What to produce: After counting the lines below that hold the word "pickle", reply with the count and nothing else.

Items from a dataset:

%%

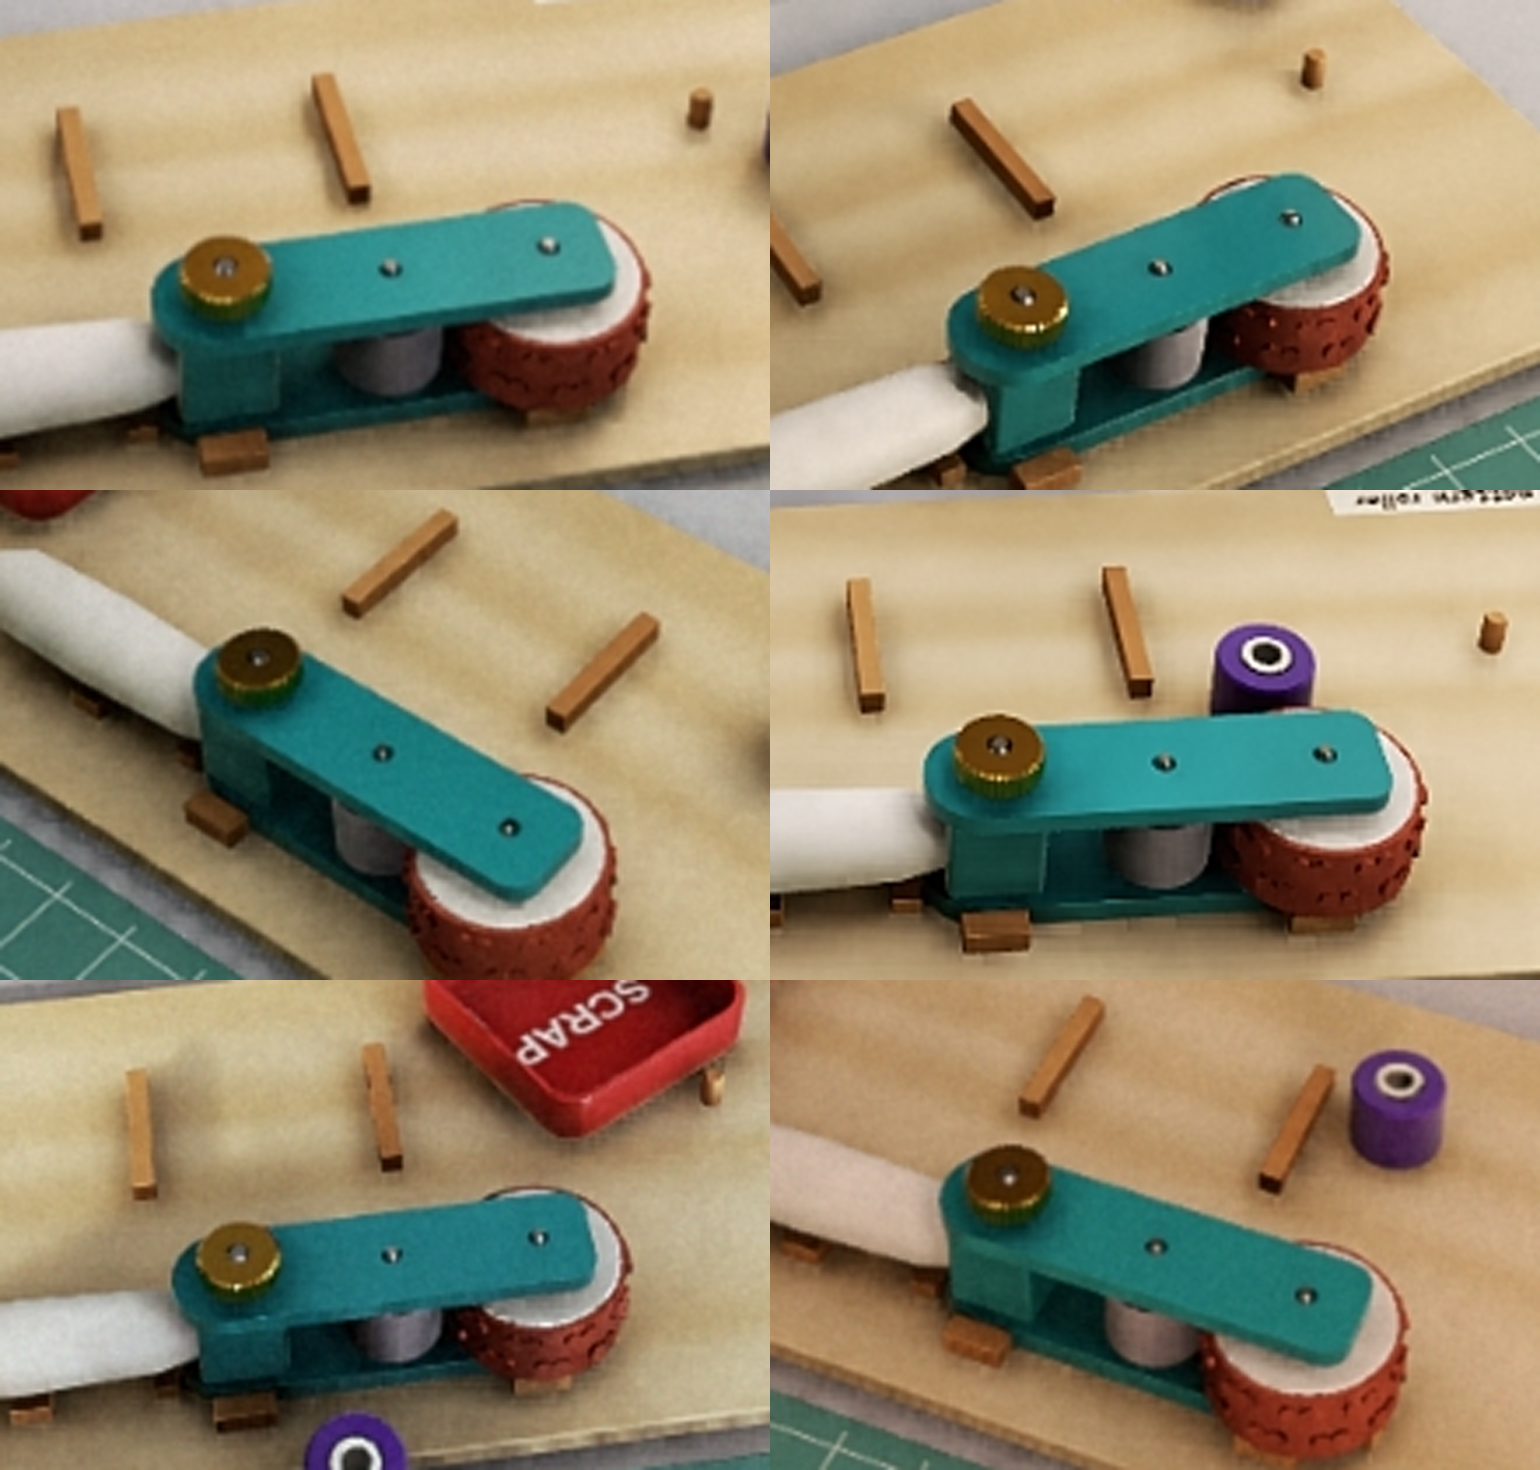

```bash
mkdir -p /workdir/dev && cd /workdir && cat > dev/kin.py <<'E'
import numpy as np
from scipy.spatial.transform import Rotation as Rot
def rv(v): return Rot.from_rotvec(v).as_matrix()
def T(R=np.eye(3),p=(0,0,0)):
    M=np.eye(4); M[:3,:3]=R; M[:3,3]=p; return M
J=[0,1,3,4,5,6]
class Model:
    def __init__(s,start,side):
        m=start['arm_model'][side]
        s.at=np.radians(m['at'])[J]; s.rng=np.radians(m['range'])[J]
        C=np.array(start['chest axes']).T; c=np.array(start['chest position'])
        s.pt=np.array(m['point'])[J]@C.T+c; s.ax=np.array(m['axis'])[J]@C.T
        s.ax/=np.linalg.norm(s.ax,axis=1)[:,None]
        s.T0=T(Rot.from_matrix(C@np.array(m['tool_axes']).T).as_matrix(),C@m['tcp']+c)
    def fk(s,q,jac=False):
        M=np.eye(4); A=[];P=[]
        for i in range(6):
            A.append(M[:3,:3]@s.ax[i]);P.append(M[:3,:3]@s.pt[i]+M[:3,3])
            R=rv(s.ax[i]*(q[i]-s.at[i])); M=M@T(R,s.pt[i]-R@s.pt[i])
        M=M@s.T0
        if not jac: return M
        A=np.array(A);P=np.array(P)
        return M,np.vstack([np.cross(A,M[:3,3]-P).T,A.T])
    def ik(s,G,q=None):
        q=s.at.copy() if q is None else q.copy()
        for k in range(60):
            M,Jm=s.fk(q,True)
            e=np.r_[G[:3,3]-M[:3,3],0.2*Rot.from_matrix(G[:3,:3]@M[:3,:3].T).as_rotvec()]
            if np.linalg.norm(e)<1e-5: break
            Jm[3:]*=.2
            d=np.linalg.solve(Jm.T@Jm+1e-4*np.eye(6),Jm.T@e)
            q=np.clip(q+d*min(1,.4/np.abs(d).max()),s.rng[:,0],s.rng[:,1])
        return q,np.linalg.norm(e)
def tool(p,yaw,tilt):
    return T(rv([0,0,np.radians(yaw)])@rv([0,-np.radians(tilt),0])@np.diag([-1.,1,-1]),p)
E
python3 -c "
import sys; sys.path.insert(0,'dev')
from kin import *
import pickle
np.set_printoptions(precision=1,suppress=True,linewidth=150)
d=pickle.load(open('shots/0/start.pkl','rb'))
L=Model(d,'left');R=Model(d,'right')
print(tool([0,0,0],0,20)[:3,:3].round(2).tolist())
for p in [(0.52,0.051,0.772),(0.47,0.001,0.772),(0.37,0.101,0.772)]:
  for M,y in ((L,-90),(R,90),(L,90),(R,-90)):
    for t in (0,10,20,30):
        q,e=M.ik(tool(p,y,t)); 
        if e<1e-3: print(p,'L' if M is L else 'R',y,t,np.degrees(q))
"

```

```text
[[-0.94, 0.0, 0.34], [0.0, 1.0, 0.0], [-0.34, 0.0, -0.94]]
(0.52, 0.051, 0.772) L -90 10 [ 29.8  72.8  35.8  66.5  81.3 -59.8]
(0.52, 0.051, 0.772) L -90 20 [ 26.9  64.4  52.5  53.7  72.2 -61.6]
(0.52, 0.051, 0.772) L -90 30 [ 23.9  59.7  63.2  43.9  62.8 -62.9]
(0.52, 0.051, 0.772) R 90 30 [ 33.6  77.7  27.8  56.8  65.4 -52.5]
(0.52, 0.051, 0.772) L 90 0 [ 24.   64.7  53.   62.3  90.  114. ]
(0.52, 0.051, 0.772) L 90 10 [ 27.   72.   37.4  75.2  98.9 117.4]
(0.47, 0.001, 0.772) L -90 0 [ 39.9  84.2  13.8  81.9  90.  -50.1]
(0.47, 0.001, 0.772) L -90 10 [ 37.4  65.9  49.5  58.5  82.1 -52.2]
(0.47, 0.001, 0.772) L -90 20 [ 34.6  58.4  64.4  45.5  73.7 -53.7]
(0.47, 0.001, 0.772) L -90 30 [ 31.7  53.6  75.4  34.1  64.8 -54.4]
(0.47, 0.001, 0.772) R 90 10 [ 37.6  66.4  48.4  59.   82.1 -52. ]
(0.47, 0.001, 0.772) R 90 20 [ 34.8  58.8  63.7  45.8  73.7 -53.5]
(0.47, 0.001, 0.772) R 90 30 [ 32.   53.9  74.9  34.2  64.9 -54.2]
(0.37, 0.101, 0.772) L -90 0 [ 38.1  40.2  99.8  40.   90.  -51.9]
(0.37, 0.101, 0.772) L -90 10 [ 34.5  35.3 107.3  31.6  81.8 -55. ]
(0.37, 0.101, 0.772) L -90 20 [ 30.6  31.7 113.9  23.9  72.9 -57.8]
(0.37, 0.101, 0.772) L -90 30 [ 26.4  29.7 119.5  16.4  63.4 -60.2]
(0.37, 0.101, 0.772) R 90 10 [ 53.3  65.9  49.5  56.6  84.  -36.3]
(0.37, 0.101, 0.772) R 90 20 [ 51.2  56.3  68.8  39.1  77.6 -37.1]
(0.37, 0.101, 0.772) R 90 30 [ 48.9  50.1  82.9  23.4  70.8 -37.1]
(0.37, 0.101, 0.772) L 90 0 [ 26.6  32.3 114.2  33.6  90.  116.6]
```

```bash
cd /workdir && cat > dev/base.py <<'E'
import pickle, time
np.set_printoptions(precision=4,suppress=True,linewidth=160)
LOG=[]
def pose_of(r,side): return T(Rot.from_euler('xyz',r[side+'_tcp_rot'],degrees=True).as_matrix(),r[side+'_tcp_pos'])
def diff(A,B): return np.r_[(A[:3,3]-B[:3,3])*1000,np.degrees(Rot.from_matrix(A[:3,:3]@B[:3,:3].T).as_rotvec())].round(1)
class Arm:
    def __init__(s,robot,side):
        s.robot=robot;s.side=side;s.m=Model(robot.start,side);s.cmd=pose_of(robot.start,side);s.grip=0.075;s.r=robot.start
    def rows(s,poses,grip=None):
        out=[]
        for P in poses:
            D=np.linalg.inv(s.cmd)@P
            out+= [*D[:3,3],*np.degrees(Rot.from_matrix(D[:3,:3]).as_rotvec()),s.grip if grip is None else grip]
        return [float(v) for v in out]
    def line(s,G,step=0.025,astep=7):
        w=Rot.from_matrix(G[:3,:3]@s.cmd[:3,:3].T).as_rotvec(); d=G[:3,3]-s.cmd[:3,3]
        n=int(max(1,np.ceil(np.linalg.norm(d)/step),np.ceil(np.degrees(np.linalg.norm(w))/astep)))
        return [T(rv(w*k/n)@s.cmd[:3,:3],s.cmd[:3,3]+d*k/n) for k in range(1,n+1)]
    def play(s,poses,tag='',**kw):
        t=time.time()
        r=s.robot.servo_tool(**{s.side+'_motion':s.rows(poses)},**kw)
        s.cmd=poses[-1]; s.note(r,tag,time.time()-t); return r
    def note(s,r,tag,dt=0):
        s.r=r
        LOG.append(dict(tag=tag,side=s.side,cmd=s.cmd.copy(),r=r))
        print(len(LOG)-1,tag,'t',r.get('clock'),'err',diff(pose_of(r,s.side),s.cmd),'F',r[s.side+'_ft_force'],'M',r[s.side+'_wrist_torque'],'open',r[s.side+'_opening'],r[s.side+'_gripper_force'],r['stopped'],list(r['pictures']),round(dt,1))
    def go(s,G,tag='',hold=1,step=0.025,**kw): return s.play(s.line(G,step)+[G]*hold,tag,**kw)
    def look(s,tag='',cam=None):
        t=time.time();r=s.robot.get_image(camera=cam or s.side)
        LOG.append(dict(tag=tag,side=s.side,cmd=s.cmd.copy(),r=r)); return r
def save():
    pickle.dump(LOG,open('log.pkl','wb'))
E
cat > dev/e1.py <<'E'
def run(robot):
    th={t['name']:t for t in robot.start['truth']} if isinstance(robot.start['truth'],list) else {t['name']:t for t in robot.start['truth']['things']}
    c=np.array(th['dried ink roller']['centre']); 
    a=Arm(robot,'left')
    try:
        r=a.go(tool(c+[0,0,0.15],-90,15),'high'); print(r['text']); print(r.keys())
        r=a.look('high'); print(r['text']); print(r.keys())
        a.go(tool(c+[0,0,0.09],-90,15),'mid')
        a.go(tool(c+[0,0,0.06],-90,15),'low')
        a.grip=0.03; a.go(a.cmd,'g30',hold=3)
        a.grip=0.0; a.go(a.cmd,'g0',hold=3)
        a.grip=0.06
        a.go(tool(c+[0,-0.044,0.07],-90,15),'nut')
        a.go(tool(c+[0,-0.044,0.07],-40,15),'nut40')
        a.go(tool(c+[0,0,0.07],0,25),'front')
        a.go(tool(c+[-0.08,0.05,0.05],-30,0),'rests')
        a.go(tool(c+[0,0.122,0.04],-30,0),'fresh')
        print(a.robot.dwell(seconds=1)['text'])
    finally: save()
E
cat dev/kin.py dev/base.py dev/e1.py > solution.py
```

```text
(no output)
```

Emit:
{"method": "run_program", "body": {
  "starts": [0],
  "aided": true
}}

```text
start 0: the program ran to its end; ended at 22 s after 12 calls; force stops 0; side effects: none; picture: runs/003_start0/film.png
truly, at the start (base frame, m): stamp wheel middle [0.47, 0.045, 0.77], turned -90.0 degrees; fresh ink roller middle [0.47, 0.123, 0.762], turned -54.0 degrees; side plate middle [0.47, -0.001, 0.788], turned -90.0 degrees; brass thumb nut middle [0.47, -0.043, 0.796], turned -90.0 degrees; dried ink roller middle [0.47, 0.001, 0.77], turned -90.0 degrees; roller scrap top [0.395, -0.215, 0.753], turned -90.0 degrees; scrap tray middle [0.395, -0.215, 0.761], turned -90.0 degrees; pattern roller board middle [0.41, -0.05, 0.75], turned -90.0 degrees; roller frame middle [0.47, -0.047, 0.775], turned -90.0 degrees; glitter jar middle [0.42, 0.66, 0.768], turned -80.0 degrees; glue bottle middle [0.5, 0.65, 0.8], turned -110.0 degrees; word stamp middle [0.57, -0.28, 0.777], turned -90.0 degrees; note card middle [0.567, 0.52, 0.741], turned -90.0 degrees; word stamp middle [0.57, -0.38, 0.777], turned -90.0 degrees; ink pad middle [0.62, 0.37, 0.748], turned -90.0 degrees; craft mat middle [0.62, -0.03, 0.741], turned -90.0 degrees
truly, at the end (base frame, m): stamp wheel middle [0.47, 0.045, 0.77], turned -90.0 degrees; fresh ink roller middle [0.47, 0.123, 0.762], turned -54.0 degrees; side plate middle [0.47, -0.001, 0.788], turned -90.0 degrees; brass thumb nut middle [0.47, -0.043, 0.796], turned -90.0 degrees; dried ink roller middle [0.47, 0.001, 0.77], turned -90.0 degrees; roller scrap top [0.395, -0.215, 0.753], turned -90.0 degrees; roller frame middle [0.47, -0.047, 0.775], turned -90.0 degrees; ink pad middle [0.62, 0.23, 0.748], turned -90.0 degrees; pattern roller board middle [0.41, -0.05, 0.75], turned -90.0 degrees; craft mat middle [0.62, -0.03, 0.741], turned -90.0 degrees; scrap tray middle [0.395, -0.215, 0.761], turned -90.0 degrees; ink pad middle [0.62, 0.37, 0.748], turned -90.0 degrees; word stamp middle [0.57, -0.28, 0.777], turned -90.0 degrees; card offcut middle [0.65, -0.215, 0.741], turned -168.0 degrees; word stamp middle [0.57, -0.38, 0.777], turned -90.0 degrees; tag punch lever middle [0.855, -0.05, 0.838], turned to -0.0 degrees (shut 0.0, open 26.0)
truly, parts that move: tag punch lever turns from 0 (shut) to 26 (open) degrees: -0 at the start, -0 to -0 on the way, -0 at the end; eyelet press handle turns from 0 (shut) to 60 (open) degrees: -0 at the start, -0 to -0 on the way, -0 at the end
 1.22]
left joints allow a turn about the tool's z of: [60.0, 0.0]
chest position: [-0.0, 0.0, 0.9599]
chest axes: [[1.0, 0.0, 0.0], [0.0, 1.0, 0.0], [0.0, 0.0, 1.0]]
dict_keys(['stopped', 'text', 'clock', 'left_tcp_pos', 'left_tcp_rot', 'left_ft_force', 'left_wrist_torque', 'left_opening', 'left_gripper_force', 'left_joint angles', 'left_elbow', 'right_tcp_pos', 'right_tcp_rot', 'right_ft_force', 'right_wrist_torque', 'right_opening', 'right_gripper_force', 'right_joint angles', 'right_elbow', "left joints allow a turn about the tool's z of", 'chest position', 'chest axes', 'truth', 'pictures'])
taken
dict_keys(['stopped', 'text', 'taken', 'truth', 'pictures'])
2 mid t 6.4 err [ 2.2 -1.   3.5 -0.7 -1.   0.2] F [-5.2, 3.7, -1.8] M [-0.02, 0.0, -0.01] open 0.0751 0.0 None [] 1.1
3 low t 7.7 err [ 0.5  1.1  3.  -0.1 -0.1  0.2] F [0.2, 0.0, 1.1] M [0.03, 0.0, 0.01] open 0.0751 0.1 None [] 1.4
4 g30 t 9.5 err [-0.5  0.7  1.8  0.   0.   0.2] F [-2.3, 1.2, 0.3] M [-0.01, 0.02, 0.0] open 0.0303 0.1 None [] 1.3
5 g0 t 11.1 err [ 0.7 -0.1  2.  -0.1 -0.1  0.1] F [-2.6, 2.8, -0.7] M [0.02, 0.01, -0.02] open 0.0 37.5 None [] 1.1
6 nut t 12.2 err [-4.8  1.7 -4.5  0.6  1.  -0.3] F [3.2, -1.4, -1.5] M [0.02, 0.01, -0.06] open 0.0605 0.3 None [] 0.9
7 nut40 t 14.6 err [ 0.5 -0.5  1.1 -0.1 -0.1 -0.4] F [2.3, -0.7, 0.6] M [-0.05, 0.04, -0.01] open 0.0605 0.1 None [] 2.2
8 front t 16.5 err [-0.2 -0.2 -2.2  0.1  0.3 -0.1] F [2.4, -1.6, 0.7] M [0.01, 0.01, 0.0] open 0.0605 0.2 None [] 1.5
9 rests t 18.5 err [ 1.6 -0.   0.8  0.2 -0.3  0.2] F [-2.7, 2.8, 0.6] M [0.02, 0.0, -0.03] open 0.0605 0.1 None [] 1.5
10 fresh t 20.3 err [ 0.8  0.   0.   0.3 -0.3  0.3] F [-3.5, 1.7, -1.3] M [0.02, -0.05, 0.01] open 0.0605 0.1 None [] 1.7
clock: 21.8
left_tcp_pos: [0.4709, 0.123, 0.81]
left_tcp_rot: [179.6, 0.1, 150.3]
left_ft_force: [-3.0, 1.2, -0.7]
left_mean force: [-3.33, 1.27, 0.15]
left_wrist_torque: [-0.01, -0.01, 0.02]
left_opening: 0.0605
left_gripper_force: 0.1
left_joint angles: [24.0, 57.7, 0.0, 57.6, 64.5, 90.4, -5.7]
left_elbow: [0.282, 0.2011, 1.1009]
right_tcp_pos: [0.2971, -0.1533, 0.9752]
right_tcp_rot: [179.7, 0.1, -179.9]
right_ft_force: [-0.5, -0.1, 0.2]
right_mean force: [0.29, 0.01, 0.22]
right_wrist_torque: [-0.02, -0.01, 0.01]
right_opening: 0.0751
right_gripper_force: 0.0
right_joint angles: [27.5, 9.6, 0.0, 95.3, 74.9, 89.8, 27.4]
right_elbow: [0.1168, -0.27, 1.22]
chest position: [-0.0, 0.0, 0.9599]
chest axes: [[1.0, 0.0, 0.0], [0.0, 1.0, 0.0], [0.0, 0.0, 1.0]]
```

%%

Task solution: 4